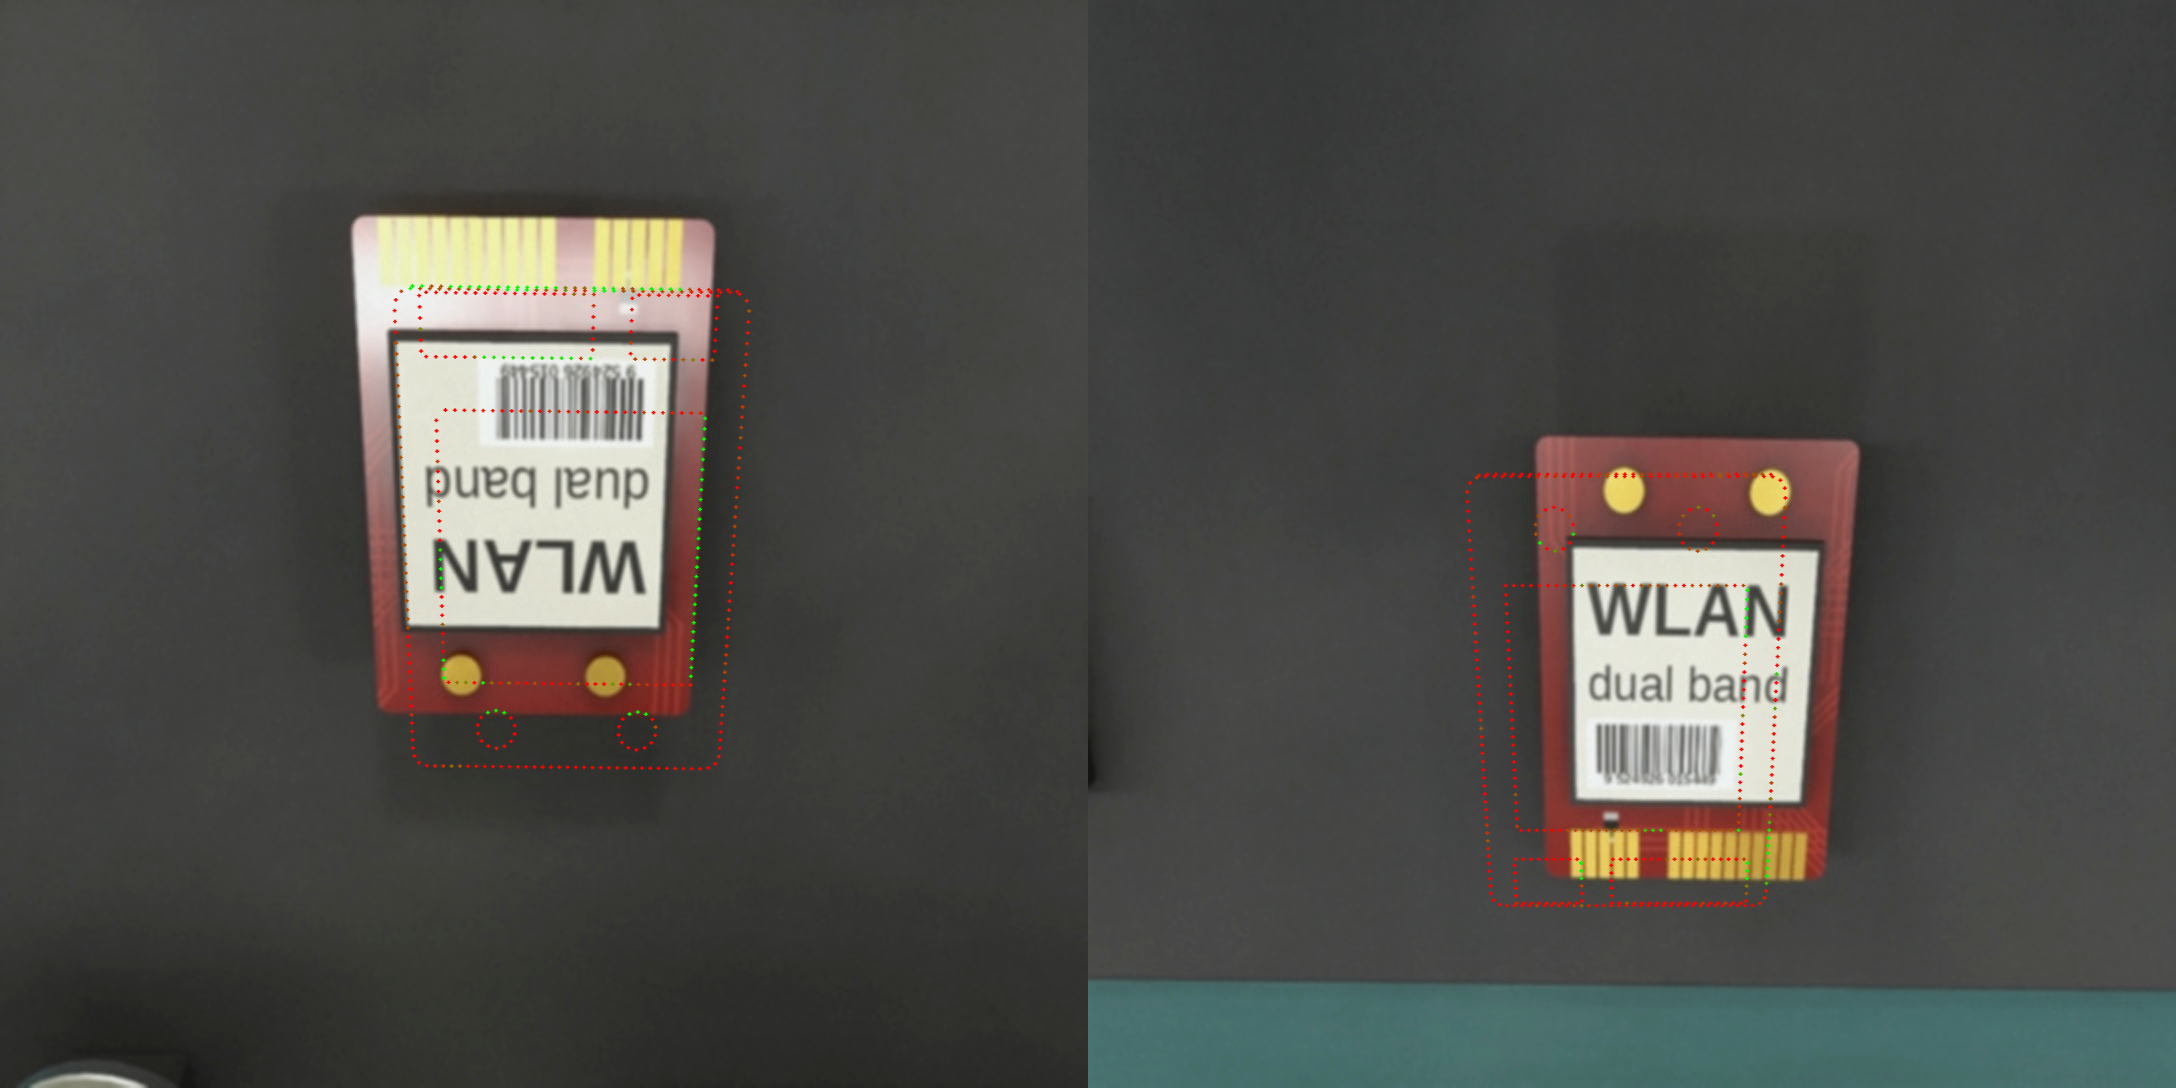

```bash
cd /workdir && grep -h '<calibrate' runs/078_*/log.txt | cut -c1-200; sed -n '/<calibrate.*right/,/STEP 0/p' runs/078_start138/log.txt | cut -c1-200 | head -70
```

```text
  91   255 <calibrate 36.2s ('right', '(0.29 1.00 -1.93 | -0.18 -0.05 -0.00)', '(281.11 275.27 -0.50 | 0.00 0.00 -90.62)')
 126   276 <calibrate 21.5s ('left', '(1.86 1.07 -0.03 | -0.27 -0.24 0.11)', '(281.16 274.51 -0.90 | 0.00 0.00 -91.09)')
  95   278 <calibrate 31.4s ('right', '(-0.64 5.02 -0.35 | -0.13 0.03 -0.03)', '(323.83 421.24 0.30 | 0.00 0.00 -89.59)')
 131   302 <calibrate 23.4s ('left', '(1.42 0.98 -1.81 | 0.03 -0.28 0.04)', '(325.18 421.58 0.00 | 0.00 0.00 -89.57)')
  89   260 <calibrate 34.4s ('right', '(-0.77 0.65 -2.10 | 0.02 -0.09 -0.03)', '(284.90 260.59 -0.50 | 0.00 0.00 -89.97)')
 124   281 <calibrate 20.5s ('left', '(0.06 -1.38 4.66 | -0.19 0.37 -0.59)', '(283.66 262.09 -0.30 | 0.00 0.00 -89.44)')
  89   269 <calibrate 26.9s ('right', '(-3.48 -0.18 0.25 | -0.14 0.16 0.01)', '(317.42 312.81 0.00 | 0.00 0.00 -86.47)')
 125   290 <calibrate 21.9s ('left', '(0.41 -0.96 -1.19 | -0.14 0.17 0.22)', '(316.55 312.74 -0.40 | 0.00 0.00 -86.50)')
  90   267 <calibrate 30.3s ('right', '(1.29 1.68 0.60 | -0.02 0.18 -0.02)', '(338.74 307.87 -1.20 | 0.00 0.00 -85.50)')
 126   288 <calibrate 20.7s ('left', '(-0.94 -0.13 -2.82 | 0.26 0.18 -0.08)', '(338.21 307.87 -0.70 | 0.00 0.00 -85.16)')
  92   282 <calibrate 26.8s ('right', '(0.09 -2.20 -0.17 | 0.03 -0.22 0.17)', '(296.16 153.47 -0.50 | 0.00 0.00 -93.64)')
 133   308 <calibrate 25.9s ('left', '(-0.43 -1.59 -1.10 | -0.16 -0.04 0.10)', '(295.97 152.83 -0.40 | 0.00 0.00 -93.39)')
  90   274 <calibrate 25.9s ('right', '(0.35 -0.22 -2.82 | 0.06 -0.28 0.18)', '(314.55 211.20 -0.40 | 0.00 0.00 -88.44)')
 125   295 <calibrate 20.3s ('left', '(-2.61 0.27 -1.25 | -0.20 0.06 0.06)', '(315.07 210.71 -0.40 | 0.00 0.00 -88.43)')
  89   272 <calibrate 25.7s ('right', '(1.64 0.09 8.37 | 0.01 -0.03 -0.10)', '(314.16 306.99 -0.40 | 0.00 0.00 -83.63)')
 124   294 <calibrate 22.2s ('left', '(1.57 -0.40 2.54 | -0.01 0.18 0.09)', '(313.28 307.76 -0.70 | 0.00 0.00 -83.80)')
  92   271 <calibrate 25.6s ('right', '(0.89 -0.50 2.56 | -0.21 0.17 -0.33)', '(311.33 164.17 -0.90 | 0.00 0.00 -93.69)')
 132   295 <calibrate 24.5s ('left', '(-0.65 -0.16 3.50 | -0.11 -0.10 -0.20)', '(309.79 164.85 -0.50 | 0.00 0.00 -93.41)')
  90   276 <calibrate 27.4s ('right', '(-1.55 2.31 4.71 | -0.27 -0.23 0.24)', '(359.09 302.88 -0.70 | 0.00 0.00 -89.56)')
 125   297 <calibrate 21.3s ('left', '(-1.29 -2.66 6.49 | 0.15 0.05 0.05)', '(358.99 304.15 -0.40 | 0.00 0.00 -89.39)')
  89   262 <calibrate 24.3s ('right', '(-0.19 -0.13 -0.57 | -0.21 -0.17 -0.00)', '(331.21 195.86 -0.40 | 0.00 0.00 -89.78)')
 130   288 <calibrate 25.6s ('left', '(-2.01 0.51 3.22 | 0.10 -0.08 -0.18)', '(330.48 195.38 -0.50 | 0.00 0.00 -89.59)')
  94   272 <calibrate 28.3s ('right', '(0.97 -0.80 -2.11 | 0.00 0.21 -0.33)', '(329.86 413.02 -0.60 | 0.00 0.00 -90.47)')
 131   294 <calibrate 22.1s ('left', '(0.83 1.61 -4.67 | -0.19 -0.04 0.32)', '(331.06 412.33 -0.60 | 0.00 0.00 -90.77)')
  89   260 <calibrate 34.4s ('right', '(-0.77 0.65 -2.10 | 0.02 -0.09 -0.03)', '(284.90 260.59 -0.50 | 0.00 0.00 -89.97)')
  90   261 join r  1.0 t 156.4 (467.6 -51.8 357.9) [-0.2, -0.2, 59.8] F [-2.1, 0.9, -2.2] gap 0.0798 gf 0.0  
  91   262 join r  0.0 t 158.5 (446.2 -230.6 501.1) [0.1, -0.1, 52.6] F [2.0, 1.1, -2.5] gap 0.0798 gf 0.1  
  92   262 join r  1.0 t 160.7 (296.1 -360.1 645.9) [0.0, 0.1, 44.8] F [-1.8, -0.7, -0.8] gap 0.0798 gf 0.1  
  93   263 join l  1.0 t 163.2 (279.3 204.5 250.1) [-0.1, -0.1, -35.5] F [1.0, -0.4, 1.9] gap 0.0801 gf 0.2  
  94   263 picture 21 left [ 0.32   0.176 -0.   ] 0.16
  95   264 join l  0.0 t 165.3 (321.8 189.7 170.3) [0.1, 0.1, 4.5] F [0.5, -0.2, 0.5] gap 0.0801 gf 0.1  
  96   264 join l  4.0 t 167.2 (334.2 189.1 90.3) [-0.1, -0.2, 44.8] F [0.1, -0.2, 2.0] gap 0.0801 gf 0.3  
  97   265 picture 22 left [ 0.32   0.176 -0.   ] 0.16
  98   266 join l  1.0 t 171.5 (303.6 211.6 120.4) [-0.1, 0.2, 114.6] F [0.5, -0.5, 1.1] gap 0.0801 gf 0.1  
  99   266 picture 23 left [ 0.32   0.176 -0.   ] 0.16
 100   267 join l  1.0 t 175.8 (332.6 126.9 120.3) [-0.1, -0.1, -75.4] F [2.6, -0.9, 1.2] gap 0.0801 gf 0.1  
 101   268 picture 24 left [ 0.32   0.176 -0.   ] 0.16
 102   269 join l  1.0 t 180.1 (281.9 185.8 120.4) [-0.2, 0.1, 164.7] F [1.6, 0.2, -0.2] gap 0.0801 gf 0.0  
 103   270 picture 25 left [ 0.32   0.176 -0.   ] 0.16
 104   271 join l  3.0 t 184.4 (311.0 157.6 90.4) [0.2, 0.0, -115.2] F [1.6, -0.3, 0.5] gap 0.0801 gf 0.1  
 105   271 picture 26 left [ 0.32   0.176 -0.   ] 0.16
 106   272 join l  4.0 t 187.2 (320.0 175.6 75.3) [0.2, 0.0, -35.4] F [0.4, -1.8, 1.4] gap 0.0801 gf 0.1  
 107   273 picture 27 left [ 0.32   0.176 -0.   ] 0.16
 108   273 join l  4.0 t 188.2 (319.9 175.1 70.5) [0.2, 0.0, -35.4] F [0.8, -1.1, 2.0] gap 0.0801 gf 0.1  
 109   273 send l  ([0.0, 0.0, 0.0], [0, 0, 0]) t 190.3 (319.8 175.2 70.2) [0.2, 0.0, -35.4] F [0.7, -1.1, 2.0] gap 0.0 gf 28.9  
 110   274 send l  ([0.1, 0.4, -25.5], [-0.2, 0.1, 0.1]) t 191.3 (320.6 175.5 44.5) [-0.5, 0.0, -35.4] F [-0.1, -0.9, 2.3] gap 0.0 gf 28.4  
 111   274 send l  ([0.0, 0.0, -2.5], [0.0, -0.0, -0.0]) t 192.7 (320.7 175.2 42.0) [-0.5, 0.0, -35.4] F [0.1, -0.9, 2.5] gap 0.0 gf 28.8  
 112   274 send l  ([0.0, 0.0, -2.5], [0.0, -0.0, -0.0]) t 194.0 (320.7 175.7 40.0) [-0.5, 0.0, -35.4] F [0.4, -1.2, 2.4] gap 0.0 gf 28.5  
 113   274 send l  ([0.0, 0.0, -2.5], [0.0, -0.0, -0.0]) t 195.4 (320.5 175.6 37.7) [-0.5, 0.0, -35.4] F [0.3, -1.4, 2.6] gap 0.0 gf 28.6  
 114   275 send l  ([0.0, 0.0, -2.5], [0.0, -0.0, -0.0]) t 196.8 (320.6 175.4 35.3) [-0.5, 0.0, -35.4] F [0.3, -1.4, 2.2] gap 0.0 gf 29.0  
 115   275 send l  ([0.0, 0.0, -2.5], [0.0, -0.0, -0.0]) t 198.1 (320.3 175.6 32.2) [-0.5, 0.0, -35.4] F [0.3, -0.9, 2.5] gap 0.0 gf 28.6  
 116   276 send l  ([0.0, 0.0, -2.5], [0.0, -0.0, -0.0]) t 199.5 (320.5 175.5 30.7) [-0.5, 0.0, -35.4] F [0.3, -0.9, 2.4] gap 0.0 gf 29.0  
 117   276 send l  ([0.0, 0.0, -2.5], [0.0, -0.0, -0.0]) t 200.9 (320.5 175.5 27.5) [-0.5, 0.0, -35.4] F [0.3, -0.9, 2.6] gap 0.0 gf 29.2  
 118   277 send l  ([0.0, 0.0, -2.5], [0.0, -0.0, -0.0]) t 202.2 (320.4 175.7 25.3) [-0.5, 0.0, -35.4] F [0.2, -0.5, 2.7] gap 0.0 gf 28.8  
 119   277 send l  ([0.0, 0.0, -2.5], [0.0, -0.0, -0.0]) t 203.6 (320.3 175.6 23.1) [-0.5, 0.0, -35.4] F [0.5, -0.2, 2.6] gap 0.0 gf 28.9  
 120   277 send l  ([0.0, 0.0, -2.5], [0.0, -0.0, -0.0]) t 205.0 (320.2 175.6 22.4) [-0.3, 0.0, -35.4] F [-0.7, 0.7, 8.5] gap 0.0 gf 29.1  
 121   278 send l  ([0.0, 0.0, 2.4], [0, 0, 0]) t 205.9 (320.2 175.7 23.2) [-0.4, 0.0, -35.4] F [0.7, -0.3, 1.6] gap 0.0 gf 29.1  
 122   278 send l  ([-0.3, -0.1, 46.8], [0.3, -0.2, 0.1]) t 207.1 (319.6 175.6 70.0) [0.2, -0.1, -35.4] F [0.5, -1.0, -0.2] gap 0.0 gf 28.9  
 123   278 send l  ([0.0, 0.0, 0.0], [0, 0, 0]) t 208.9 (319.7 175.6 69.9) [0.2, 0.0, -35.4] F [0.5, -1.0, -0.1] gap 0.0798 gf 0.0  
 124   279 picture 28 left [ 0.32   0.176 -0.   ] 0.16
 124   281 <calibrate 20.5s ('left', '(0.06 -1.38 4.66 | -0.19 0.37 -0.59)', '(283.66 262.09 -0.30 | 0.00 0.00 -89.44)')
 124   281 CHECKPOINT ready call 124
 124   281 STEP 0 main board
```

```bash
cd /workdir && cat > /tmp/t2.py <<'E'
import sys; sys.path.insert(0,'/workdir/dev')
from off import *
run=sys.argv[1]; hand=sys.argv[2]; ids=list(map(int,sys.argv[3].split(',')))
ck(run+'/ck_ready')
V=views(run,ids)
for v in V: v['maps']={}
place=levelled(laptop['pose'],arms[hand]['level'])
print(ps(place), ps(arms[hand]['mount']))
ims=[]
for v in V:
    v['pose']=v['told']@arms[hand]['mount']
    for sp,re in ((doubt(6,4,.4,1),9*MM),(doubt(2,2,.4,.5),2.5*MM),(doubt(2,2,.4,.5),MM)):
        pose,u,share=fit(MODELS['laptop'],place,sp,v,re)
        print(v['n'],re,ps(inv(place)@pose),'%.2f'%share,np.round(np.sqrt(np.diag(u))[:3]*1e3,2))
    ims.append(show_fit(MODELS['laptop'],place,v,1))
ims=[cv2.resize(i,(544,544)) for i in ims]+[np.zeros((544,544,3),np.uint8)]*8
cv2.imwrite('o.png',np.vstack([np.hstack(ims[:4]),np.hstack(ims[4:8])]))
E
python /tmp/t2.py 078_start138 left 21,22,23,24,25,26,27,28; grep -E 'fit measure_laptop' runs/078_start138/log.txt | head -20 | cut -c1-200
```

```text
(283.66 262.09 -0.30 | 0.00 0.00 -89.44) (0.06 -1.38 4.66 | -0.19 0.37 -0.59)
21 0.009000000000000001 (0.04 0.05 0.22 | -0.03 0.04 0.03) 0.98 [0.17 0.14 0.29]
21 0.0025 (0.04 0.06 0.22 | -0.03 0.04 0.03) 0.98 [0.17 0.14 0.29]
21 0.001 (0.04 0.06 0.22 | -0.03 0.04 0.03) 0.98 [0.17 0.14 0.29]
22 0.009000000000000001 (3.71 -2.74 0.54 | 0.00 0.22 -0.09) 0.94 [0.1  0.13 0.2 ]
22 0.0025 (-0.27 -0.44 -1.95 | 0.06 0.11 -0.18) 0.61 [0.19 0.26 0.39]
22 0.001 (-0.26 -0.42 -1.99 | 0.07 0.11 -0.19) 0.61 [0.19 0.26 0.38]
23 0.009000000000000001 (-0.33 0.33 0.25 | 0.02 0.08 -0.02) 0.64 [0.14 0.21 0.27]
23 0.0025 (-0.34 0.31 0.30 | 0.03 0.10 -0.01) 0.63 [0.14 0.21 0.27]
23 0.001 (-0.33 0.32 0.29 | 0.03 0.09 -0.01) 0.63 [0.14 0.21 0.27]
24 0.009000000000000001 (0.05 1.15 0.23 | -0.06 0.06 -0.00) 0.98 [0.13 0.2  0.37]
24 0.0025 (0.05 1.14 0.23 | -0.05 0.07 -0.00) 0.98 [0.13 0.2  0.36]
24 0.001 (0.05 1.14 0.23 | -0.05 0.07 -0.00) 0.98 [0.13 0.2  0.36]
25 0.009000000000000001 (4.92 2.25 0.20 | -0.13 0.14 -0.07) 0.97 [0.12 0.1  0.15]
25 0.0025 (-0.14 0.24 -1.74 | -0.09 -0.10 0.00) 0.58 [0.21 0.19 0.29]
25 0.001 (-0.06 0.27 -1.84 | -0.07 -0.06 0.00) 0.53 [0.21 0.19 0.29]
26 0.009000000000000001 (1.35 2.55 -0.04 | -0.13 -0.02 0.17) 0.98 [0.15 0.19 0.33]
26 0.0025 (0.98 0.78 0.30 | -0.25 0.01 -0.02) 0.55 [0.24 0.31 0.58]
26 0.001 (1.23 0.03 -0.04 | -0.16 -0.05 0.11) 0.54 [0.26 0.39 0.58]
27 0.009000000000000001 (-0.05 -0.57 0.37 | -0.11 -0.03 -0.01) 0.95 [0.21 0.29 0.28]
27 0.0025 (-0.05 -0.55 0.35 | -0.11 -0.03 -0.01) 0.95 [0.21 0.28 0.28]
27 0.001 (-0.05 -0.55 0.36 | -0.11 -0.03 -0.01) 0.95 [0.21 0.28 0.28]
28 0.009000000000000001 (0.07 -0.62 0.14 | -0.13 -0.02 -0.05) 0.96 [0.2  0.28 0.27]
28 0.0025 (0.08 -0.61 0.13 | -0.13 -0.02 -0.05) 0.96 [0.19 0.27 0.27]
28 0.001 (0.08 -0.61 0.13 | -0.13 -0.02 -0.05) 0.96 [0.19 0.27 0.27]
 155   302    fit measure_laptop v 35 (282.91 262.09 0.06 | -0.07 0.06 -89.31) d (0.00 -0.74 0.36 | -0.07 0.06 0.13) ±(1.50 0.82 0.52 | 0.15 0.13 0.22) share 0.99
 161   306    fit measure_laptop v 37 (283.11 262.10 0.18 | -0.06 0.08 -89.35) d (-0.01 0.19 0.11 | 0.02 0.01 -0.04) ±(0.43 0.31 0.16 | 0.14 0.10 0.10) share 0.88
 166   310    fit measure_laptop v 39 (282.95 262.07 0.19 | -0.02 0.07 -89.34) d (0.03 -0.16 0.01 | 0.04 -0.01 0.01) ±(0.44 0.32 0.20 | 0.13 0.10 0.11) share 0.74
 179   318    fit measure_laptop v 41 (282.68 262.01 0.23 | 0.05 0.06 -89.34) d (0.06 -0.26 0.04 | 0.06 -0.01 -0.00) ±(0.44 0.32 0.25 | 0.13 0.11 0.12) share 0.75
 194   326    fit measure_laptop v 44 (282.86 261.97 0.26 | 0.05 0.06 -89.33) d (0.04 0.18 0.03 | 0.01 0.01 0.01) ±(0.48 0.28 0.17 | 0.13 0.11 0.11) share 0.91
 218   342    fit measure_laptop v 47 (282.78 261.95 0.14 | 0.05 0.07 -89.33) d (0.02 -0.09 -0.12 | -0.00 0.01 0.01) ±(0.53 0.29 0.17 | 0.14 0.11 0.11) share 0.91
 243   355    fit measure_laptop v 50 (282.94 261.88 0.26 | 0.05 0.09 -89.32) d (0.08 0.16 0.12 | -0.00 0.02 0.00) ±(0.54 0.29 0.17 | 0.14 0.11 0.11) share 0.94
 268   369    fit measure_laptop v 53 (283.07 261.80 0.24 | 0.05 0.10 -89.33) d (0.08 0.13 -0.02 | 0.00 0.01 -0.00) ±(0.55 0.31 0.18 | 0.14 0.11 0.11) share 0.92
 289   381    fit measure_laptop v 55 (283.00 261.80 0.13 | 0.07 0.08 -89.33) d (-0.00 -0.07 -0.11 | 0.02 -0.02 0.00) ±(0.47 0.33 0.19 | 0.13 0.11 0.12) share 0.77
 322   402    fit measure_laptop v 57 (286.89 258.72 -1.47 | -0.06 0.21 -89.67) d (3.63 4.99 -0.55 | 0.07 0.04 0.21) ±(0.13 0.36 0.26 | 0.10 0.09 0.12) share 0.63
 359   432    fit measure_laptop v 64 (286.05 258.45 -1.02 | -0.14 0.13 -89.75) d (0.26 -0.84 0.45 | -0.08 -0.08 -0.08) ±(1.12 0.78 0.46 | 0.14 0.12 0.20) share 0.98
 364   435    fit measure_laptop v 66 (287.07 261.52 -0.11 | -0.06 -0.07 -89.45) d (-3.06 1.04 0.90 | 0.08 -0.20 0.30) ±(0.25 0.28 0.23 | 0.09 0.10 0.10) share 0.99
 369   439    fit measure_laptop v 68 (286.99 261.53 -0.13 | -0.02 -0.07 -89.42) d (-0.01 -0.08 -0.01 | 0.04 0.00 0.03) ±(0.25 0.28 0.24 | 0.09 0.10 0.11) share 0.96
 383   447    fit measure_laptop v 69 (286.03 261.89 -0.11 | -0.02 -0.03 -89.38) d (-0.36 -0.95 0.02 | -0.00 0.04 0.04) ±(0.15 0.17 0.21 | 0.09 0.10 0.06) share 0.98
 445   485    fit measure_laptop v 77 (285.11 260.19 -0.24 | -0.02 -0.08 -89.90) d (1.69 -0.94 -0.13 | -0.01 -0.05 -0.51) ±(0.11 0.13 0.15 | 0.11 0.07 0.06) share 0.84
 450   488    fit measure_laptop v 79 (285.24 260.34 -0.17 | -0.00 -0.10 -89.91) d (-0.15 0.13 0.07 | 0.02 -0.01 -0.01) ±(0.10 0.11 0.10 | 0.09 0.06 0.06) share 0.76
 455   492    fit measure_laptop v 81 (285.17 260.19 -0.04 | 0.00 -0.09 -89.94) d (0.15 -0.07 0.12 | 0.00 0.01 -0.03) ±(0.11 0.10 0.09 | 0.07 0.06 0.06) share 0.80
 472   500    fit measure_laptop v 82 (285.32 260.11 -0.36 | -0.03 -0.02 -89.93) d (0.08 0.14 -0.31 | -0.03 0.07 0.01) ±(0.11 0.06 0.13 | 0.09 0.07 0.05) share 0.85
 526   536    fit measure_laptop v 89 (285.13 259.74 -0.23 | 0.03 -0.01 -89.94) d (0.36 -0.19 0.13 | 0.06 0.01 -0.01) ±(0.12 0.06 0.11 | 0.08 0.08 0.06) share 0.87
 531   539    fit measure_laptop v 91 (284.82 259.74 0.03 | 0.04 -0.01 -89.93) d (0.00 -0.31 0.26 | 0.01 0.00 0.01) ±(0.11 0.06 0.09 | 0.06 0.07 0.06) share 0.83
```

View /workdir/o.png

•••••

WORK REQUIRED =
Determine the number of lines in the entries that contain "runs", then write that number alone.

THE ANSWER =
2